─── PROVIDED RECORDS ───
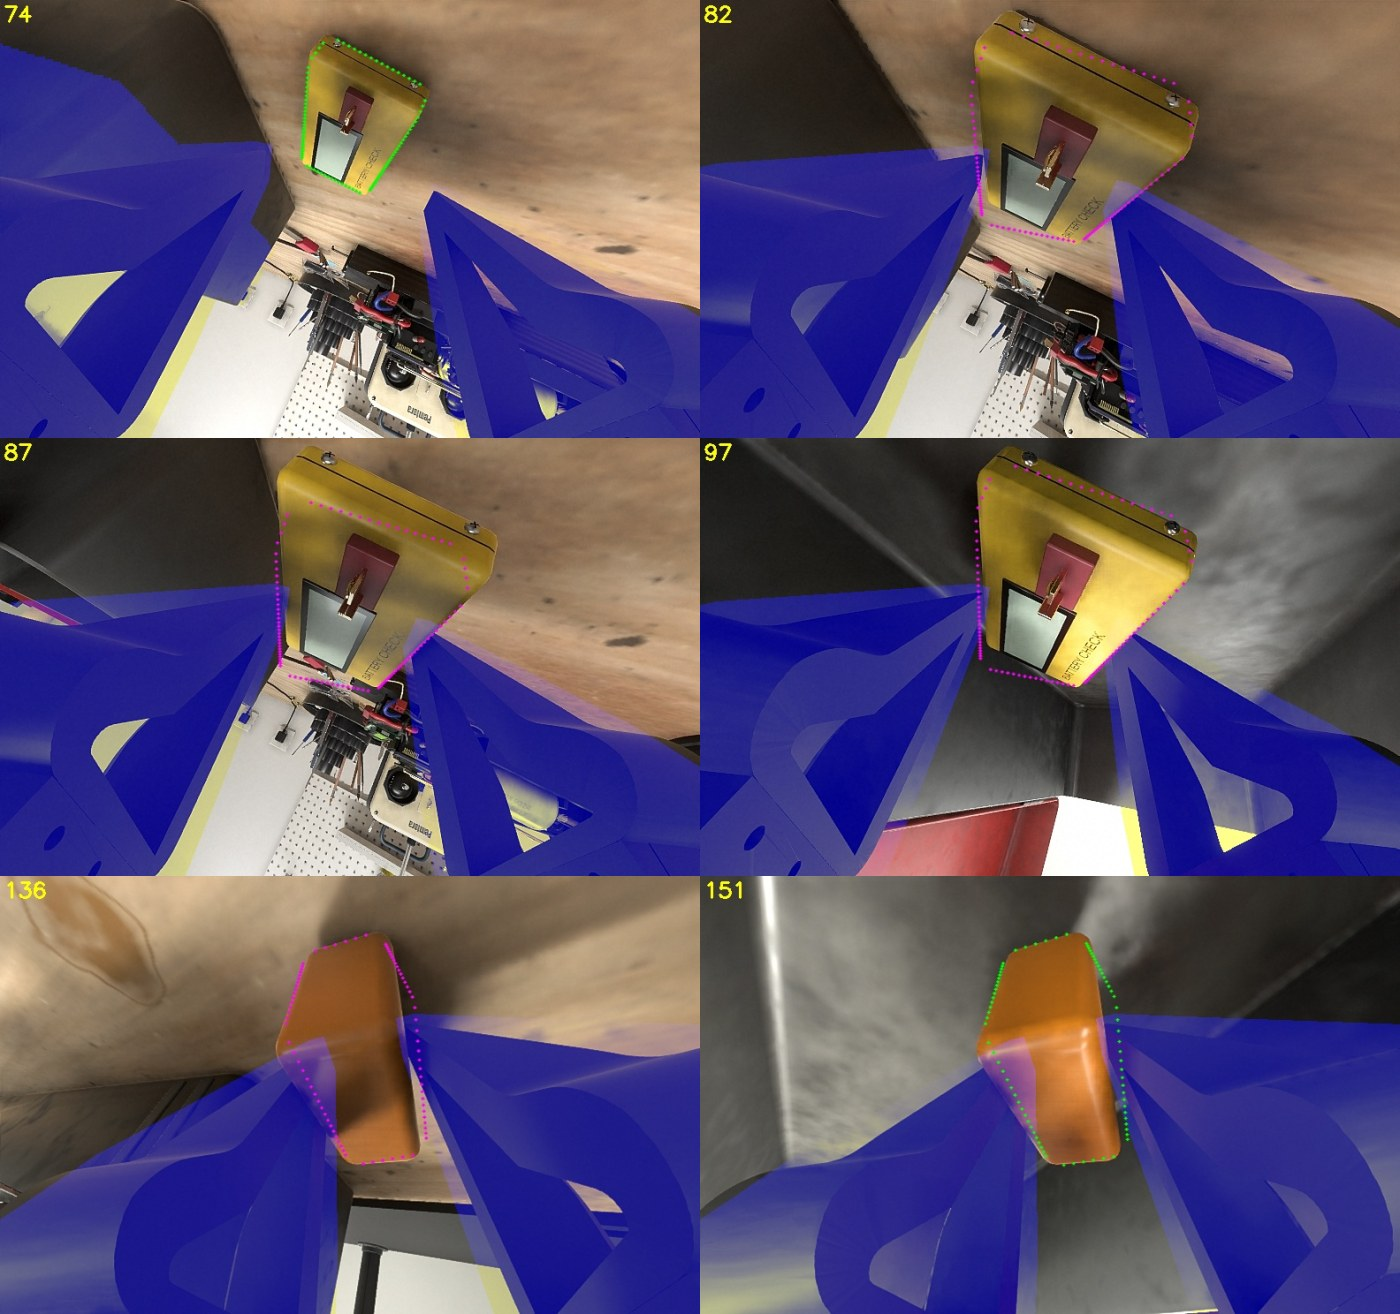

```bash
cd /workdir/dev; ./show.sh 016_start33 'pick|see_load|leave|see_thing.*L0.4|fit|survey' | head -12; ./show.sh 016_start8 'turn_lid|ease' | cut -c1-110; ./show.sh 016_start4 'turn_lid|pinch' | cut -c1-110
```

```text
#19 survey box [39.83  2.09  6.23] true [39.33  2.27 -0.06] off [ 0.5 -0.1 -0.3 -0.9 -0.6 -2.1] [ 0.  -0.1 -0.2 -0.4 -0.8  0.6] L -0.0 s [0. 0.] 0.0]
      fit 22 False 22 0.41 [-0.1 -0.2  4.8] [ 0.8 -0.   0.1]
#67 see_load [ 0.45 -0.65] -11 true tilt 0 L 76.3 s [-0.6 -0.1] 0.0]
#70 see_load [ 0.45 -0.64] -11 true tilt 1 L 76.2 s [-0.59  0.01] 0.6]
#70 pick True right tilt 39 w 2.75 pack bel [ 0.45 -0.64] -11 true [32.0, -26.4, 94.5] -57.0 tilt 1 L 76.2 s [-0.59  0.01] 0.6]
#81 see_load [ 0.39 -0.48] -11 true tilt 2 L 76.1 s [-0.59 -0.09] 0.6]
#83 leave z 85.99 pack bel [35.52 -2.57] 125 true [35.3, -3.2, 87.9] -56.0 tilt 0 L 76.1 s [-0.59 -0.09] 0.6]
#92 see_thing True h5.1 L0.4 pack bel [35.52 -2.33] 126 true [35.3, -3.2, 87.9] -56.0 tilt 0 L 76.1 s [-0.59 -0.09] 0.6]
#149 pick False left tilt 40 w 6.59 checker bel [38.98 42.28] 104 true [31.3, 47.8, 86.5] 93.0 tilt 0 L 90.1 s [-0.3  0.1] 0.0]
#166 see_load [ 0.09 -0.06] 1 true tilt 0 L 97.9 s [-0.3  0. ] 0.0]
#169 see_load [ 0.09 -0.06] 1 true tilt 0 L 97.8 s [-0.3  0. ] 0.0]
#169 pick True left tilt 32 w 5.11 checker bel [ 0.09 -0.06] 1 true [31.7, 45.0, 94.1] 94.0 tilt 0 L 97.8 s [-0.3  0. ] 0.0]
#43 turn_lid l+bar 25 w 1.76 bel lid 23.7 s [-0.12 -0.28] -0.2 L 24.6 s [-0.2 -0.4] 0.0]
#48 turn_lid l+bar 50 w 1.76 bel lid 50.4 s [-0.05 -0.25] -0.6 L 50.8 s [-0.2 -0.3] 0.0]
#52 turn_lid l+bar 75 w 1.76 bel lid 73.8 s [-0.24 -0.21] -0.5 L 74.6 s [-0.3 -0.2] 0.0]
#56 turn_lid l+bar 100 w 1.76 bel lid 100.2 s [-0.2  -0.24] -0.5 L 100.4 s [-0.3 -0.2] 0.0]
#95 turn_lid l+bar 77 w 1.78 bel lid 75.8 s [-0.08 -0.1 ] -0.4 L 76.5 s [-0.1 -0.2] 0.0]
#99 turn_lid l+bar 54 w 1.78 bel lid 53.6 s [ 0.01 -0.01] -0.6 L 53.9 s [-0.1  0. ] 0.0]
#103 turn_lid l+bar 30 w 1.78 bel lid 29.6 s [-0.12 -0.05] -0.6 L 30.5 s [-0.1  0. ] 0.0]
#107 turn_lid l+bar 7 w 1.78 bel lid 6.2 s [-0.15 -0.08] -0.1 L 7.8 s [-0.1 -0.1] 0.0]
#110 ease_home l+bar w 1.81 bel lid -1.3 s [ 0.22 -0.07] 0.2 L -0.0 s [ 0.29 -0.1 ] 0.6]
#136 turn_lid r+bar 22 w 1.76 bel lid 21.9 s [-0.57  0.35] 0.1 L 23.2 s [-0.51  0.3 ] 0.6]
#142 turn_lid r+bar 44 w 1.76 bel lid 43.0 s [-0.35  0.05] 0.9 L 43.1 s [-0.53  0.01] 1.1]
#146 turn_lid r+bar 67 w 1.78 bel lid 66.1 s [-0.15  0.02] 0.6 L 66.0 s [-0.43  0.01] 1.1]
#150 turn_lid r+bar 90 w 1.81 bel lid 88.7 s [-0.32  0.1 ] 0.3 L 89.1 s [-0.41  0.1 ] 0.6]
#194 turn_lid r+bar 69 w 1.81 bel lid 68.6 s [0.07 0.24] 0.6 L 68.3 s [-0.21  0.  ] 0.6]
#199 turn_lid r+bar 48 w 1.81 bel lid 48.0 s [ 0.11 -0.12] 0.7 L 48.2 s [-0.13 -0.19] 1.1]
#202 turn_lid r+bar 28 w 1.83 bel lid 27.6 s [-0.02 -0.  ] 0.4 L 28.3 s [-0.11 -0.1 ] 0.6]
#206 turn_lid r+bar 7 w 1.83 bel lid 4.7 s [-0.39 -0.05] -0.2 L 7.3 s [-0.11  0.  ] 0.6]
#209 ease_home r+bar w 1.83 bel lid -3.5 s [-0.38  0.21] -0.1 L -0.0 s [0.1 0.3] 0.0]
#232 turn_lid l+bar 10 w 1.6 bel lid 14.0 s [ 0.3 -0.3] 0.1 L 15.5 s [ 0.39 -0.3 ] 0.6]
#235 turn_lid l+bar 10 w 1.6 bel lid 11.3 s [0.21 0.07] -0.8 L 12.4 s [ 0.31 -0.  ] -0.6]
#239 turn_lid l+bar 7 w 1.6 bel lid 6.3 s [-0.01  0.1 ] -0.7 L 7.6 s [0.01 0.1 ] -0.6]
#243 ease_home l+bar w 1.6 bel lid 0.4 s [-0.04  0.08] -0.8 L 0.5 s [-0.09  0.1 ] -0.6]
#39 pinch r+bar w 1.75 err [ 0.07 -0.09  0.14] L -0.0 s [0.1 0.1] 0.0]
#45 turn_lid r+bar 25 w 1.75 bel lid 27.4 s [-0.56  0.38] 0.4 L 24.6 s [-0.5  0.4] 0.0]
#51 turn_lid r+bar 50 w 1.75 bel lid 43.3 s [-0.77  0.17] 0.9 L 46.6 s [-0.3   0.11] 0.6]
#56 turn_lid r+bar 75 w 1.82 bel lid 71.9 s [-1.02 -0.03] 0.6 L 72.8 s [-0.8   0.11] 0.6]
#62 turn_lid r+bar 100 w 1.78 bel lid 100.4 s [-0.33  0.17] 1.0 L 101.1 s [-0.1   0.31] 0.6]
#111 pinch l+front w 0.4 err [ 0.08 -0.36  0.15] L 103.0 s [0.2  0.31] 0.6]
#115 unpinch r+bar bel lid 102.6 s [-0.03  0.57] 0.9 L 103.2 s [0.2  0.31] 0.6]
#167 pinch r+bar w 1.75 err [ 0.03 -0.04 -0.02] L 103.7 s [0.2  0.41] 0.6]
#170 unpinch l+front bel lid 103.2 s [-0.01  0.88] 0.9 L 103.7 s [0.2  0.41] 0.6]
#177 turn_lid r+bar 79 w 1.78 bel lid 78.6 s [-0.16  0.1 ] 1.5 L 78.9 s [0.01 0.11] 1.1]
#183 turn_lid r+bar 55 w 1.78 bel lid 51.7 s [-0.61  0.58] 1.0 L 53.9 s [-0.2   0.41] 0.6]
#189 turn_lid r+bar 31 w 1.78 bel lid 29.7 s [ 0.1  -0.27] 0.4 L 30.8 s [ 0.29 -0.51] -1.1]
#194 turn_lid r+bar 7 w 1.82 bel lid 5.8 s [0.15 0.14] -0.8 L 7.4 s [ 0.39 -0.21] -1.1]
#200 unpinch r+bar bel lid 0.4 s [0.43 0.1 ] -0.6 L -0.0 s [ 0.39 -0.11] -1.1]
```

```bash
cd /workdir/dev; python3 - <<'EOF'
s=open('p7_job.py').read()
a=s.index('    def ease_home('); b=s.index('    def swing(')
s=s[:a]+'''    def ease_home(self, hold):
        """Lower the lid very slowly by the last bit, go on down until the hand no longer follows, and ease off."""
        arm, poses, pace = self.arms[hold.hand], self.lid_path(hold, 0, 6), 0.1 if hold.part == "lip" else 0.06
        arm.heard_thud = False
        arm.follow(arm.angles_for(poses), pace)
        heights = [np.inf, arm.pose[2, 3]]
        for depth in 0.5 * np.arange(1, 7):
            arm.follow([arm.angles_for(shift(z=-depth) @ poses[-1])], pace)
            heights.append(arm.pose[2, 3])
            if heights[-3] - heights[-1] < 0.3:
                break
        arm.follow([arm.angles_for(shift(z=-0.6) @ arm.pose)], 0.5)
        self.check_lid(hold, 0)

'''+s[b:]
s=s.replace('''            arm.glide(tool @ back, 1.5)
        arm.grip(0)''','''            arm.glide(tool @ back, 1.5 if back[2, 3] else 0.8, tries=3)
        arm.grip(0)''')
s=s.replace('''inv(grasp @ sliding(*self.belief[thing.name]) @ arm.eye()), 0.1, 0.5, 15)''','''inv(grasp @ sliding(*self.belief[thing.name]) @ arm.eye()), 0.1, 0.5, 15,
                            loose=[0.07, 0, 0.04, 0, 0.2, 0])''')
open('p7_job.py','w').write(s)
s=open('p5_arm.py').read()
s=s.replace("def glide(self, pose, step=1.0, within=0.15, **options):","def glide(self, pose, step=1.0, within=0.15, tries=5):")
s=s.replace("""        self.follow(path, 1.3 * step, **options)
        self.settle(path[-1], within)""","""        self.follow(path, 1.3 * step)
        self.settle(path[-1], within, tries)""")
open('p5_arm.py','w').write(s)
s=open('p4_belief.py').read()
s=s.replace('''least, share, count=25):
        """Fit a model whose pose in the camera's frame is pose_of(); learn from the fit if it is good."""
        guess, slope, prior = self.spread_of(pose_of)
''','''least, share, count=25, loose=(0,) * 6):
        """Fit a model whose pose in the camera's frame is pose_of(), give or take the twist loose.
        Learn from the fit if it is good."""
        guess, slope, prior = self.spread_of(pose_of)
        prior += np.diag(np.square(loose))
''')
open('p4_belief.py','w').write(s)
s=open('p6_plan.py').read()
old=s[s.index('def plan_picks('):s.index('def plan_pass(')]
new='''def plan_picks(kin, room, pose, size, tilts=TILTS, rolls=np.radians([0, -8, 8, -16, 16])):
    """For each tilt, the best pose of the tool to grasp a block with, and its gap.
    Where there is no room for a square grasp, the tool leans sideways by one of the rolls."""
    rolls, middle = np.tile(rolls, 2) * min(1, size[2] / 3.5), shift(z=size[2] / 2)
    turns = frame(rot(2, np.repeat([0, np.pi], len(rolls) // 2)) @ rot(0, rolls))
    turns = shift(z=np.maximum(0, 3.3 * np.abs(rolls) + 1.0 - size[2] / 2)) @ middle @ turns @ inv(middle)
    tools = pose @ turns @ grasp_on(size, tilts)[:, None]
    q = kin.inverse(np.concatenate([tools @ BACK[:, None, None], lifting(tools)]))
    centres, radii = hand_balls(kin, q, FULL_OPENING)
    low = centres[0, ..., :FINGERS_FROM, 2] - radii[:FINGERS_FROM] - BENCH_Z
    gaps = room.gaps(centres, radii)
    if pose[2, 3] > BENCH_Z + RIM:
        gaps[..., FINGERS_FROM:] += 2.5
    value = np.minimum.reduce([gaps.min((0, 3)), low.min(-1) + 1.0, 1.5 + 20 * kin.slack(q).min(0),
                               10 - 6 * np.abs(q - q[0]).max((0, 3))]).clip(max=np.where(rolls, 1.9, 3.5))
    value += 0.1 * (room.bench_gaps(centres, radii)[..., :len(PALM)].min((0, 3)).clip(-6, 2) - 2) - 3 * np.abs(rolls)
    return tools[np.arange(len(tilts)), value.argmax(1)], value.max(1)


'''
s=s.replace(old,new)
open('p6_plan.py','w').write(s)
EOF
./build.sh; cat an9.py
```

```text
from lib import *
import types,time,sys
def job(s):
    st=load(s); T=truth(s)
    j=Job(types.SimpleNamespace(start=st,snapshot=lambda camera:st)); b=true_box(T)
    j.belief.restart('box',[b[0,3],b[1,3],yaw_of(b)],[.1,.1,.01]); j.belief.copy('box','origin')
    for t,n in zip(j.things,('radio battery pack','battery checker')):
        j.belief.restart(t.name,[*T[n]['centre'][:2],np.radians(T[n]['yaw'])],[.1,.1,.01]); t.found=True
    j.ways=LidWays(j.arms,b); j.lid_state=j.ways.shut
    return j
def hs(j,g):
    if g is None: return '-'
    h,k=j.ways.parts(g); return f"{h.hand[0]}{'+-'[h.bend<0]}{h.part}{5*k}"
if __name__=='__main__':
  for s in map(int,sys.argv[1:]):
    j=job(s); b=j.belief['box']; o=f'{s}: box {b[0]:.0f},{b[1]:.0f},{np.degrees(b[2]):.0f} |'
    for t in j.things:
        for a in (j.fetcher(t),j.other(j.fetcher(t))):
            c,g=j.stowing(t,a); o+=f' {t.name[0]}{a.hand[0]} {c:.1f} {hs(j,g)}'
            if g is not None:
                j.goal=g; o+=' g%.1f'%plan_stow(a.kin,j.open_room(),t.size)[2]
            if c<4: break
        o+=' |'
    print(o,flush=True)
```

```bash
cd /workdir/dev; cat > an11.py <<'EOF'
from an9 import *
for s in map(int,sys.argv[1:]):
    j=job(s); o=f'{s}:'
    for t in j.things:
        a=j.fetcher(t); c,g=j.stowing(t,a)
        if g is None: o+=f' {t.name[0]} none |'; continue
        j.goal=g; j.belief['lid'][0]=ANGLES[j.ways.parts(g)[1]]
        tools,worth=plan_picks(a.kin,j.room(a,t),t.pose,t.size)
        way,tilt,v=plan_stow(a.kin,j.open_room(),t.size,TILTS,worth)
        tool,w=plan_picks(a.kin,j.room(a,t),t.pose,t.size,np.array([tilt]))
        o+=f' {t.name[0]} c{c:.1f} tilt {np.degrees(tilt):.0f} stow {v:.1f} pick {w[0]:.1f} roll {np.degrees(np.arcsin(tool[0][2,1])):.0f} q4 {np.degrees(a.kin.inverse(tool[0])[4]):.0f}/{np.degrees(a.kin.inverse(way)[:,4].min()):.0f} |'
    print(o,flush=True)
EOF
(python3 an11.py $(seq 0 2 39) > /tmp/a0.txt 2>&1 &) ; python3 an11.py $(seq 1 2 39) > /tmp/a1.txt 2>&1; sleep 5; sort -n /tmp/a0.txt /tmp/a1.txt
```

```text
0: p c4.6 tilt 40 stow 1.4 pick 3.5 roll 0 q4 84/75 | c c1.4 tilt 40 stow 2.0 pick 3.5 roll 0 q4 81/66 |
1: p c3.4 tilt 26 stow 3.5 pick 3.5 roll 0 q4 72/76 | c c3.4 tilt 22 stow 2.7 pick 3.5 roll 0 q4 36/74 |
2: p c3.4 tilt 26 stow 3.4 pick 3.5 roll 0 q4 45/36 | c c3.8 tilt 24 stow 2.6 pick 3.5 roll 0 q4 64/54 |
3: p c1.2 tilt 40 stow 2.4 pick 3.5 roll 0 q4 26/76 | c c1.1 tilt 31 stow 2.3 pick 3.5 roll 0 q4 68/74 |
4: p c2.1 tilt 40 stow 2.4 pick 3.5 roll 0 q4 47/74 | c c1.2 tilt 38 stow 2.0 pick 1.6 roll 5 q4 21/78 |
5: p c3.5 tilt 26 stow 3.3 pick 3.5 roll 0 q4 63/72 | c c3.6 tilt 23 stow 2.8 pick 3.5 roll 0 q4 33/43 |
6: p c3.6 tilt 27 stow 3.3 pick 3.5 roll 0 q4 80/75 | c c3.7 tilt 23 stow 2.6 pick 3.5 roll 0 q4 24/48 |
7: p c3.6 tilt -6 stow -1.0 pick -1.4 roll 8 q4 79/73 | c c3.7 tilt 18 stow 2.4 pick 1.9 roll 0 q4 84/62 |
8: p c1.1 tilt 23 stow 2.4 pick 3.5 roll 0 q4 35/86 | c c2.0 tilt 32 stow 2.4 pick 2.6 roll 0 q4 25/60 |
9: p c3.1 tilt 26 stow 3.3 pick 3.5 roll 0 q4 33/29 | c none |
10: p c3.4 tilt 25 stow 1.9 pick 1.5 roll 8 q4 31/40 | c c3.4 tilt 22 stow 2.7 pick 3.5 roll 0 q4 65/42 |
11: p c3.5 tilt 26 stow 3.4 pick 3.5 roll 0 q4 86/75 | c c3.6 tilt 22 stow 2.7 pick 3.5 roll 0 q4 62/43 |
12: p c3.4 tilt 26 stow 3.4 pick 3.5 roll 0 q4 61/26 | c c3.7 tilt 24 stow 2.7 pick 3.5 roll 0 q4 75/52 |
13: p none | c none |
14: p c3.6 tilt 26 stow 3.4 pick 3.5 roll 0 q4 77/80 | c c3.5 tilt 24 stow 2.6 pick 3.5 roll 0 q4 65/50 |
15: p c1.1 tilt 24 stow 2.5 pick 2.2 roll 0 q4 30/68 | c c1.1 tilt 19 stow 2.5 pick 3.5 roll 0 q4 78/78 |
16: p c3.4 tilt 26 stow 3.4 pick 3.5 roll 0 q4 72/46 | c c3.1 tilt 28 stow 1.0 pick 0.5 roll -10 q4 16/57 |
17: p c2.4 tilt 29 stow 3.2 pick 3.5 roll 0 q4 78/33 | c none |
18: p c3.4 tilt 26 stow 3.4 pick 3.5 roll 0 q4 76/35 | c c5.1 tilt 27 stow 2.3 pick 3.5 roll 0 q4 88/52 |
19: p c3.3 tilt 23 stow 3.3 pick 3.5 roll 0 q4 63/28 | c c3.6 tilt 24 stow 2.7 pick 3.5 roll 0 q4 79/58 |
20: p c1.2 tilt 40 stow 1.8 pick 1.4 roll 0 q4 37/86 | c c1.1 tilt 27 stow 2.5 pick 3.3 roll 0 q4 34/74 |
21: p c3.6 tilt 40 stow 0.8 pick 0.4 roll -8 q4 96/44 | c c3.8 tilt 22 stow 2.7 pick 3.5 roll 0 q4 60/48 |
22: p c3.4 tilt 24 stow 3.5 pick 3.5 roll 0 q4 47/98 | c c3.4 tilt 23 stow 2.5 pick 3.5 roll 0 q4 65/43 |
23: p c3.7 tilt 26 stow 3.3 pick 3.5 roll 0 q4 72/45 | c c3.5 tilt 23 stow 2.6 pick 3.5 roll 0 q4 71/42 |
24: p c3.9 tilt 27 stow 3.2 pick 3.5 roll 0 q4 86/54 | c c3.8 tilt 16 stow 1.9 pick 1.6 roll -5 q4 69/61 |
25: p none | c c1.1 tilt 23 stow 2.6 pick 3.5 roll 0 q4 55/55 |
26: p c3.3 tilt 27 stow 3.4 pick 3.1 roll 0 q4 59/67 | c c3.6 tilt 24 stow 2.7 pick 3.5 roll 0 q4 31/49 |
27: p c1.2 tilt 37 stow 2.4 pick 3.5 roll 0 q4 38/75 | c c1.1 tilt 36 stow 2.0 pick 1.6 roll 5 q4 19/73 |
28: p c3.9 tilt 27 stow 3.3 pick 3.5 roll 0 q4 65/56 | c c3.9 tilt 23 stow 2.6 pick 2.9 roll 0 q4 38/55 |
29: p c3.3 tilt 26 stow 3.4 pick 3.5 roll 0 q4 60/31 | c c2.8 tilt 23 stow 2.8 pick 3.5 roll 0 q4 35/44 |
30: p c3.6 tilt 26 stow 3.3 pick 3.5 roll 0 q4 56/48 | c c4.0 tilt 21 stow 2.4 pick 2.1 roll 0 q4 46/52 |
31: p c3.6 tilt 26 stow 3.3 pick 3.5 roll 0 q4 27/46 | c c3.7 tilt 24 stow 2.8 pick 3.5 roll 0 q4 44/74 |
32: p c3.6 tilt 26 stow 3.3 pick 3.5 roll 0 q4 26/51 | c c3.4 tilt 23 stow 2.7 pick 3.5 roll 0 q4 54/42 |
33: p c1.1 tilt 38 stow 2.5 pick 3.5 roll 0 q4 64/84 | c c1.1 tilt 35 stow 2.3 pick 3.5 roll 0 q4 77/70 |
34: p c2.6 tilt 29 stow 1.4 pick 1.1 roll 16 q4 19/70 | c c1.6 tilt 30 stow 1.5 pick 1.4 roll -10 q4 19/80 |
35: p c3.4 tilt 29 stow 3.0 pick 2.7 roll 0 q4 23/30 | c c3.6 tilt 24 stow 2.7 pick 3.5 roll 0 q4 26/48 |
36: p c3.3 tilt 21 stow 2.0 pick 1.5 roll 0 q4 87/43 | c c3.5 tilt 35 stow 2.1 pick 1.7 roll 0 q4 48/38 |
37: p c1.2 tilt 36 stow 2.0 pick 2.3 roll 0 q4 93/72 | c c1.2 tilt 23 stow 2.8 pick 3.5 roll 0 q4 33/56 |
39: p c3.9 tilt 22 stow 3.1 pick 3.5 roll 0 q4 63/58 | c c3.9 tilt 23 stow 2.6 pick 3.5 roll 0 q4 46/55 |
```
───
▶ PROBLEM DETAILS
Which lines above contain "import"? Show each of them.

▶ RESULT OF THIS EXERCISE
from lib import *
import types,time,sys
from an9 import *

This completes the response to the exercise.